Und jetzt das Erdbeben von Gaziantep, genau zwischen Adana und Aleppo. Das Beben begann laut Angaben in der Nacht von Sonntag auf Montag um genau 2.17 Uhr Aufzeichnungen des United States Geological Survey USGS, und hatte eine Stärke von 7,8, was ein starkes Erdbeben bedeutet. Die Amerikaner registrierten in den folgenden Minuten und Stunden etwa zehn starke Nachbeben, die von leichten Erschütterungen bis zu einem weiteren Beben der Stärke 6,7 (nur nicht „schwer“) an Stärke zunahmen.

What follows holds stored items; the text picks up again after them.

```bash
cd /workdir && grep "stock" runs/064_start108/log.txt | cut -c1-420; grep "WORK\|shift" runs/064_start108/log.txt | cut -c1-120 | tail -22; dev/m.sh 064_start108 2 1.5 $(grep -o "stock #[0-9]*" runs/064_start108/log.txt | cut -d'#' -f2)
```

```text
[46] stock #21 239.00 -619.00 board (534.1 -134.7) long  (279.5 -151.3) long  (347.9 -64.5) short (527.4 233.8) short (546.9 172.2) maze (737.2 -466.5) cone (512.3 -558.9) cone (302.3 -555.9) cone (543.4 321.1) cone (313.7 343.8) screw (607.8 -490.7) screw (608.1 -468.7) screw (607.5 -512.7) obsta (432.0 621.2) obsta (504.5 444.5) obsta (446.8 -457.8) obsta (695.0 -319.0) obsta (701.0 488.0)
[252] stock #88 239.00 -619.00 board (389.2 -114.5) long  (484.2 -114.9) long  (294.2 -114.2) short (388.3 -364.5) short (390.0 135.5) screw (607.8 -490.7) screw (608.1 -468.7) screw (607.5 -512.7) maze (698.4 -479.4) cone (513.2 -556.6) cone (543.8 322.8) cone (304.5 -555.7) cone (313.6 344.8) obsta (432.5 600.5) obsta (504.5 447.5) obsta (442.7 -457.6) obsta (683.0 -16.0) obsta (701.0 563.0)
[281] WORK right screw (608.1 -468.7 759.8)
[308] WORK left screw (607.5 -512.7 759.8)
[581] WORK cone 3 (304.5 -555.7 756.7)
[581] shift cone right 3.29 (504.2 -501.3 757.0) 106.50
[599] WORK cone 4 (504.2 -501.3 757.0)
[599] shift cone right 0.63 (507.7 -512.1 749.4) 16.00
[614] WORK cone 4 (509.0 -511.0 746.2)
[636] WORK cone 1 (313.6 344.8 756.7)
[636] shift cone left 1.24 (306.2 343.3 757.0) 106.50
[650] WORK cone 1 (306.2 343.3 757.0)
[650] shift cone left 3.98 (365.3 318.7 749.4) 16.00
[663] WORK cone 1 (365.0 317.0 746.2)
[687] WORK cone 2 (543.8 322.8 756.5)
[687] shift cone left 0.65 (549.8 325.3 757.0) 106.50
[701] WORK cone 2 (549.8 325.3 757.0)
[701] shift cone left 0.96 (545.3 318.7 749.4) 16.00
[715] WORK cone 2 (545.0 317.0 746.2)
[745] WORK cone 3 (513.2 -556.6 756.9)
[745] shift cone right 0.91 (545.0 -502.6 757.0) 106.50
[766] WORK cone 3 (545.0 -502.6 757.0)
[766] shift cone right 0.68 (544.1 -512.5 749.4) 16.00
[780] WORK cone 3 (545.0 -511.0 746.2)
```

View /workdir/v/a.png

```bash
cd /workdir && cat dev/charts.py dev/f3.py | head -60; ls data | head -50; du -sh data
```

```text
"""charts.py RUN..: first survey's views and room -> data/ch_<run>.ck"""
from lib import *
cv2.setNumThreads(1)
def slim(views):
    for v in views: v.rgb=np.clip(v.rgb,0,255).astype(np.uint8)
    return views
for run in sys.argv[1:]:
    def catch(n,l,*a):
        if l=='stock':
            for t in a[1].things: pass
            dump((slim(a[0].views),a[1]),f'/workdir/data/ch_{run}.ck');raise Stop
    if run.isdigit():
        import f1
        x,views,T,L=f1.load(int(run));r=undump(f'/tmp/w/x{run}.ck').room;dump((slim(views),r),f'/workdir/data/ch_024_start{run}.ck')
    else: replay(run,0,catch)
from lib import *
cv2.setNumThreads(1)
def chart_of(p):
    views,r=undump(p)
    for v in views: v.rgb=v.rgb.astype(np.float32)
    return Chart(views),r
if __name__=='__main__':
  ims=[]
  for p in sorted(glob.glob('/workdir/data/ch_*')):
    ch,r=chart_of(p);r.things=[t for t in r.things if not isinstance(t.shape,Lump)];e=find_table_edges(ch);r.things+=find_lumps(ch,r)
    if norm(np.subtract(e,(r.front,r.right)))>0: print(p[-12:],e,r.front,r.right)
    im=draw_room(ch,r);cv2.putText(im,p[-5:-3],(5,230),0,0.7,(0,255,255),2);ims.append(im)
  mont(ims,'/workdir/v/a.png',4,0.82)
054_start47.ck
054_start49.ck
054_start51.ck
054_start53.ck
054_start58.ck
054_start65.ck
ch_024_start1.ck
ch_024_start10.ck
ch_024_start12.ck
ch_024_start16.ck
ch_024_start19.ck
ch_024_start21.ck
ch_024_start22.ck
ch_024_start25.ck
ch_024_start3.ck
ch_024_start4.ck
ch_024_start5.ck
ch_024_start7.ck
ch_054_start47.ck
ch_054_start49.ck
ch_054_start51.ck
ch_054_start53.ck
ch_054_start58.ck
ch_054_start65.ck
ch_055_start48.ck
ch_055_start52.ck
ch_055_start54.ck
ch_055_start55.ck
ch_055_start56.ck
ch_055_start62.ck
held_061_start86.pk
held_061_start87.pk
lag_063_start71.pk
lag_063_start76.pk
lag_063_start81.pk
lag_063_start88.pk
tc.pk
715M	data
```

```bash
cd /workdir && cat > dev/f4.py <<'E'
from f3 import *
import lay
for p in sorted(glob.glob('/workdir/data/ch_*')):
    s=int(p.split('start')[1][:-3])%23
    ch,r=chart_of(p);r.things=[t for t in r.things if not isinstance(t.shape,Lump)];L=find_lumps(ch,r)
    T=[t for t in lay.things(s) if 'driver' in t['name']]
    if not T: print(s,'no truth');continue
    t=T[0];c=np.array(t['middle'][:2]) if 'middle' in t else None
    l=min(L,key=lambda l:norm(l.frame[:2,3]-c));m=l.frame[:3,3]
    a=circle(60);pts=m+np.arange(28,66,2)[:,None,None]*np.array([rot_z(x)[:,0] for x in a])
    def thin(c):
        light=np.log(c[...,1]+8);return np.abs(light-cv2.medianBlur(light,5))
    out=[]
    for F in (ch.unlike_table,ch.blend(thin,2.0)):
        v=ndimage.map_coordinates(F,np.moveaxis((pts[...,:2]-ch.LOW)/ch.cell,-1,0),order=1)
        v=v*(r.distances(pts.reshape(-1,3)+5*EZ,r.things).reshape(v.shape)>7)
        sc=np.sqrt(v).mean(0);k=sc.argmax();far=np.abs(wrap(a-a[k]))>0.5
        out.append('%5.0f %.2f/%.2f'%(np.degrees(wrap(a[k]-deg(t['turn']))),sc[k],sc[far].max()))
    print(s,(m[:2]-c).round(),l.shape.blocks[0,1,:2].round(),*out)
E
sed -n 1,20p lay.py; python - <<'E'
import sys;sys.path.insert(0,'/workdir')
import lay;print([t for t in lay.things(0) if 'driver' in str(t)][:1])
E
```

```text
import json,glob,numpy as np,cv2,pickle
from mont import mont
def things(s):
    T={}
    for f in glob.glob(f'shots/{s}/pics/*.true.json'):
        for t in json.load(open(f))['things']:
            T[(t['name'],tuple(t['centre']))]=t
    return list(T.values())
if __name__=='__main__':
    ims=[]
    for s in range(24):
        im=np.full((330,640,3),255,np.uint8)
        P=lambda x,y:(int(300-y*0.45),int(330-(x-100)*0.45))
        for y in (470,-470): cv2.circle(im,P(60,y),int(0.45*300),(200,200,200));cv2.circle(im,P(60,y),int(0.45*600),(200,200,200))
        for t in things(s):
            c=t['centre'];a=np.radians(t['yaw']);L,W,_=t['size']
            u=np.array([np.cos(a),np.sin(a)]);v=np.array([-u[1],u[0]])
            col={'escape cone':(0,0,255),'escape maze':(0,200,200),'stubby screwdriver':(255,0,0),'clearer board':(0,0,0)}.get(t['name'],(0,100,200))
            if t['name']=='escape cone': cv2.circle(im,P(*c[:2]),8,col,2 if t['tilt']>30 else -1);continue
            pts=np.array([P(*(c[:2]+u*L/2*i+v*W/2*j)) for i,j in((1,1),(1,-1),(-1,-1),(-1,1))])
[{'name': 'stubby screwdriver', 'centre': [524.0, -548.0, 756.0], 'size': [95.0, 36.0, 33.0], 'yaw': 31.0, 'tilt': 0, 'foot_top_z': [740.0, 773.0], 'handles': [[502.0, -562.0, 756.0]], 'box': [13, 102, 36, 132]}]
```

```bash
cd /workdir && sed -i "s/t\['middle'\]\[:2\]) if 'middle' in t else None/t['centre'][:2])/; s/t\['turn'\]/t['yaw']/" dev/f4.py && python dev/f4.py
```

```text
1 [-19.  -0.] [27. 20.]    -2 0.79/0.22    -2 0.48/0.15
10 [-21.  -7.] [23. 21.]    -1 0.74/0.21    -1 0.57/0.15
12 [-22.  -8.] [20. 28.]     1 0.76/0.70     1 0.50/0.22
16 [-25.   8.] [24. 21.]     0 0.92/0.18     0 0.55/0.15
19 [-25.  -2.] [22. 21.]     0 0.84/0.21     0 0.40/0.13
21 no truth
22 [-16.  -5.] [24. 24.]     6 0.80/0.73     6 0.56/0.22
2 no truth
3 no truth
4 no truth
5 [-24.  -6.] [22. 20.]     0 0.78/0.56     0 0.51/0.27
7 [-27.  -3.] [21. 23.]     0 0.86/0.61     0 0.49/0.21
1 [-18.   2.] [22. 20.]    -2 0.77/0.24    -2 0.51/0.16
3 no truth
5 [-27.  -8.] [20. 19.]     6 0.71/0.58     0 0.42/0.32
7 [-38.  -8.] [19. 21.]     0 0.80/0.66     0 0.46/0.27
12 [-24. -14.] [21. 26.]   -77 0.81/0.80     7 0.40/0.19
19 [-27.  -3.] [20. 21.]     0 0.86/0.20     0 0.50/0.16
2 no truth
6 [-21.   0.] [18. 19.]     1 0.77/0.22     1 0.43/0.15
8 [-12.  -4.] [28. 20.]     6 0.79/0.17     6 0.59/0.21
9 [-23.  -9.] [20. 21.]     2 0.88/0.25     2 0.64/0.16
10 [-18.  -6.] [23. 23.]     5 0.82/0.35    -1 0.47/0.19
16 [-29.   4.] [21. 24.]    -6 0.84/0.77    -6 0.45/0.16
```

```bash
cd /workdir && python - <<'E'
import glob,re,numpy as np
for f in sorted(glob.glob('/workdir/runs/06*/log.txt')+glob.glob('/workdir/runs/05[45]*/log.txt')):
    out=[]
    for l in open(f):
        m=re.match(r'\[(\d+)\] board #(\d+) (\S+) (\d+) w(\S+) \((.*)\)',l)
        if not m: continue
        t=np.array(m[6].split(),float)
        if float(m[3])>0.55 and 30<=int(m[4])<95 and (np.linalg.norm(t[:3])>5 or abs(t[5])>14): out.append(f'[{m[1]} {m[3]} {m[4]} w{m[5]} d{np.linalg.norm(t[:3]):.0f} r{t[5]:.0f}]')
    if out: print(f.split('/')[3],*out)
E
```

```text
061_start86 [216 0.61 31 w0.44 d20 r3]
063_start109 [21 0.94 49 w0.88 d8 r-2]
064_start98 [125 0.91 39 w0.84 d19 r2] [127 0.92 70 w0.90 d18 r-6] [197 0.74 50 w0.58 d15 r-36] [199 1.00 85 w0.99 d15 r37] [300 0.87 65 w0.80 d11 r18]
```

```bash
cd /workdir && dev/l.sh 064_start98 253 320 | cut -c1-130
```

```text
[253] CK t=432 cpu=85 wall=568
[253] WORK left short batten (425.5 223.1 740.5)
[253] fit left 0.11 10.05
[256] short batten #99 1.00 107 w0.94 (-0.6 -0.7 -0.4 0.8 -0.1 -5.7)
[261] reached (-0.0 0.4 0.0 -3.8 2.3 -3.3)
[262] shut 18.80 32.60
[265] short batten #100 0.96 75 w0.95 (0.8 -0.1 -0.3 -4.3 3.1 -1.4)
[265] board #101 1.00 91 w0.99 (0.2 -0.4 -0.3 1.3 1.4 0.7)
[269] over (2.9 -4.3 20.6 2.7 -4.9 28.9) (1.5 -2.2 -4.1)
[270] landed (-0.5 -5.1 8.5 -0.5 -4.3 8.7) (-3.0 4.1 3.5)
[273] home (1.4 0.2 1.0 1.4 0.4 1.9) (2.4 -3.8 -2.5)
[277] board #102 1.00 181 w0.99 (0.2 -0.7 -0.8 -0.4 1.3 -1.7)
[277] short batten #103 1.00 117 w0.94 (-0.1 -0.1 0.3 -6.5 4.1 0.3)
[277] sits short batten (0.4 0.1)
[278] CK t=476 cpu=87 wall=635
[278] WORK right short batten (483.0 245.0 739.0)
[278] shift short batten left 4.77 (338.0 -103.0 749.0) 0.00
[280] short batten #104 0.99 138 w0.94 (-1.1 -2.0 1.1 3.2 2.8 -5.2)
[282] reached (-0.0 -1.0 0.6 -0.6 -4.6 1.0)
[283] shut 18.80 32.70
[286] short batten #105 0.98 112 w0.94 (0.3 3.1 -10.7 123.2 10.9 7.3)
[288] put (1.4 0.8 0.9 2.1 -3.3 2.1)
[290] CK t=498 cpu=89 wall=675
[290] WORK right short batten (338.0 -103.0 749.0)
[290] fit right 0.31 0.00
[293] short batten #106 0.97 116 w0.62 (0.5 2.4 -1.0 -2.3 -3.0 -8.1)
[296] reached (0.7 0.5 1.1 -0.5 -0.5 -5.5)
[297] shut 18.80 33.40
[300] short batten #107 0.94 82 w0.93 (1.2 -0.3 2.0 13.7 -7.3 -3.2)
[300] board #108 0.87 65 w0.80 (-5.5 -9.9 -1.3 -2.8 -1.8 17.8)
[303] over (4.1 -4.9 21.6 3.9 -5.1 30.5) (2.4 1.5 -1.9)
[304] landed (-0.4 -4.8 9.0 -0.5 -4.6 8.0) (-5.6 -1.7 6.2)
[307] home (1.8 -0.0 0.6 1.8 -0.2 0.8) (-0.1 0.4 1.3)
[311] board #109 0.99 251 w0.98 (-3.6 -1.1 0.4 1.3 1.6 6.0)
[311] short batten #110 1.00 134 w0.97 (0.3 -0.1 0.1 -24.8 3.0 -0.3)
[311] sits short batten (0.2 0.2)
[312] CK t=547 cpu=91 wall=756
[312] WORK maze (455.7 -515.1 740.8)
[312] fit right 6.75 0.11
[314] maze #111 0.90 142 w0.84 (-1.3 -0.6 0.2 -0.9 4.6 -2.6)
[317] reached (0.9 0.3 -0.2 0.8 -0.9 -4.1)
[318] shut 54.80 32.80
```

„Die Nachbeben haben ein Gebiet von etwa dreihundert Kilometern aktiviert, von der Küstenstadt Iskenderun bis Malatya“, sagt Govers nach Überprüfung der Messungen. „Das wird einen Teil des Spannungsproblems gelöst haben.“ Wie stark die Verwerfungslinien weiter nordöstlich noch unter Spannung stehen, müssten neue Berechnungen zeigen, sagt er.

Instabile Gebäude

In der betroffenen Gegend würden Häuser und Gebäude auf „unbequeme türkische Art“ gebaut, sagt Govers. Das heißt: In der Türkei wird bei der Berechnung der Grundsteuer darauf geachtet, wie viel Grundfläche ein Gebäude am Boden einnimmt, so dass oft Gebäude errichtet werden, die sich nach oben hin verbreitern.

„Das hilft nicht bei der Erdbebensicherheit“, sagt Govers. „Früher hat man auf Holzpfählen gebaut, die bei einem Erdbeben manchmal noch ein wenig schwingen können. Heutzutage baut man auf Beton. Das geht einfach kaputt.‘

Der genaue Schaden in Form von Menschenleben und zerstörtem Eigentum muss in den kommenden Tagen ermittelt werden. Am Montag um die Mittagszeit standen mindestens mehr als vierzehnhundert Tote auf dem Zähler. Das Erdbeben scheint das verheerendste Erdbeben in der Türkei seit 84 Jahren zu sein. Am 27. Dezember 1939 tötete das Erzincan-Erdbeben 33.000 Menschen. Allerdings war das auf der anderen Verwerfungslinie, der im Norden.